Bons petits plats

jeff-balek

Elle et moi on s’aimait bien et on n’avait pas beaucoup de fric. Alors passé quelques mois on s’est mis ensemble et on a partagé un deux pièces avec cuisine américaine.
Elle n’était pas bien jolie mais elle était vive et savait très bien cuisiner. Sa mère, me disait-elle, était une cuisinière hors pair, elle lui avait tout appris.
Une raison de plus qui a fait que je me suis dit que ce serait plutôt pas mal de me caser.
Nous faisions les courses ensemble après le boulot et passions beaucoup de temps à choisir ce que nous allions manger le soir.
On se privait sur pas mal de chose mais pas sur la bouffe.
Et pas sur le vin non plus parce que le vin, ça fait partie de la culture culinaire.
Elle cuisinait tout très bien, mais elle n’avait pas son pareil pour les plats en sauces mijotés.
Et moi, je n’ai pas mon pareil pour déguster ces plats-là.
C’est roboratif et en plus, ça calme mes angoisses, quand j’en ai.

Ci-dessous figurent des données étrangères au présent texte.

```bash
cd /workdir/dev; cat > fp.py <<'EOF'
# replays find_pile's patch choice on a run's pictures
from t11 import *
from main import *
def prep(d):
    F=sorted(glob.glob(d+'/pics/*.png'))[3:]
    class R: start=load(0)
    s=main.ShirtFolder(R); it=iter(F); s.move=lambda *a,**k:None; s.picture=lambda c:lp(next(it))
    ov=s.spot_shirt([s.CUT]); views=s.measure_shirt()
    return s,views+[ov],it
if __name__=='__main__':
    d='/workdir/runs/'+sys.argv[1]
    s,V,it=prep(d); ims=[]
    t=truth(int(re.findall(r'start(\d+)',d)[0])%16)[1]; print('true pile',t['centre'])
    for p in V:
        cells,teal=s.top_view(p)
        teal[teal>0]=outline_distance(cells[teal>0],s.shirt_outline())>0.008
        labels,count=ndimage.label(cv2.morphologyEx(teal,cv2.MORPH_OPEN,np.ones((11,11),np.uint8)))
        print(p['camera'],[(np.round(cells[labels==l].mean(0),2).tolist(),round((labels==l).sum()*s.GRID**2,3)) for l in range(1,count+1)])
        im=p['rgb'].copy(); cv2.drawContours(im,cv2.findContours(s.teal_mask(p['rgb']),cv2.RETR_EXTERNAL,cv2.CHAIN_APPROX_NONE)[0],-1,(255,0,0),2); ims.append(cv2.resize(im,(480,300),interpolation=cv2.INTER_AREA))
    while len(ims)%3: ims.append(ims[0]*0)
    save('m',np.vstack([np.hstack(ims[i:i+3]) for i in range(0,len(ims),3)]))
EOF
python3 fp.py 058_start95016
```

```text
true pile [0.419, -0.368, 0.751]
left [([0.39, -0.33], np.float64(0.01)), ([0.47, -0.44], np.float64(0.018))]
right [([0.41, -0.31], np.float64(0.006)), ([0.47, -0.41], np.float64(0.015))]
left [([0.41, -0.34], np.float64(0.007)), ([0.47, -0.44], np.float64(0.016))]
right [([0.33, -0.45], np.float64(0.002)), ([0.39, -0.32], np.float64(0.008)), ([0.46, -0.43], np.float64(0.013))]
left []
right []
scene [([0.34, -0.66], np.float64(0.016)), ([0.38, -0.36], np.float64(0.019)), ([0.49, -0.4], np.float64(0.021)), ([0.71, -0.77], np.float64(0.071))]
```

Bourguignon, blanquette, agneau gendarme…
Elle n’avait de cesse de me présenter de nouvelles recettes fièrement en me faisant des tataaaaa quand elle retirait le couvercle de la cocotte.
Et ça sentait bon.
Et c’était bon.
Et j’en reprenais.
Parfois plus encore.
Curieusement, elle ne faisait que picorer. Ce qu’elle dévorait, c’était moi. Des yeux. Elle se délectait de me voir me délecter.
C’est ce que j’aimais croire.
Alors je me délectais d’autant plus.
Je peux dire que c’était les meilleures soirées que j’avais passé depuis longtemps.
Je les préférais à deux, c’est sûr, dans une intimité toute gastronomique.
Mais nous ne répugnions pas non plus à inviter des amis de temps en temps. Pas trop souvent.
Elle nous faisait ses plats, j’ouvrais les bouteilles de vins, et nous nous accordions tous à dire dès le soir même que nous avions passé une excellente soirée.
Nous nous glissions ainsi dans un présent douillet et délicieux. 
Confortable.
Et ça nous faisais du bien à elle et moi, de singer les couples heureux, après les années de galère que nous avions connues.
Je n’écrivais presque plus, mais elle me rêvait écrivain à succès.
Elle ne s’habillait plus trop sexy, mais je l’imaginais montant les marches rouges de Cannes à mon bras en faisant des doigts d’honneur à tous ceux qui avaient ignorés mon talent jusque là.
Six mois se sont écoulés comme ça.
Tranquilles.
Et puis un jour :
« Merde, qu’est-ce que t’as grossi
- tu crois?
Je n’ai pas trouvé grand-chose à répondre.
Alors je n’ai rien répondu et j’ai commencé à faire gaffe à ce que je mangeais.
« Ça te plait plus ce que je te fais à manger?
- ben si mais je fais gaffe.
Mais elle continuait à faire ses petits plats et je continuais à aimer ça.
« Mais c’est pas vrai. Tu grossis plus. Tu enfles.
C’était bientôt l’hiver.
Alors bien sûr, j’ai mangé plus. Histoire de me dire que j’aurais moins froid. Histoire d’oublier les regards en coin qu’elle me jetait. J’ai bien essayé de diminuer, mais si je faisais mine de moins en prendre qu’à nos débuts, le repas se finissait toujours en engueulade sous prétexte que la méprisais, elle et ses petits plats.
Et puis un jour :
« mais c’est pas possible! T’es devenu gras comme un porc! »
La discussion est partie en vrille et elle s’est barrée en me disant qu’elle ne pouvait pas se mettre au bras d’un mec comme moi. Qu’elle avait honte. Que je ne valais rien.
Je suis resté seul dans l’appart, j’ai fait la vaisselle et puis je me suis mis à écrire.
J’ai écrit toute la nuit.
Un de mes meilleurs textes, je crois.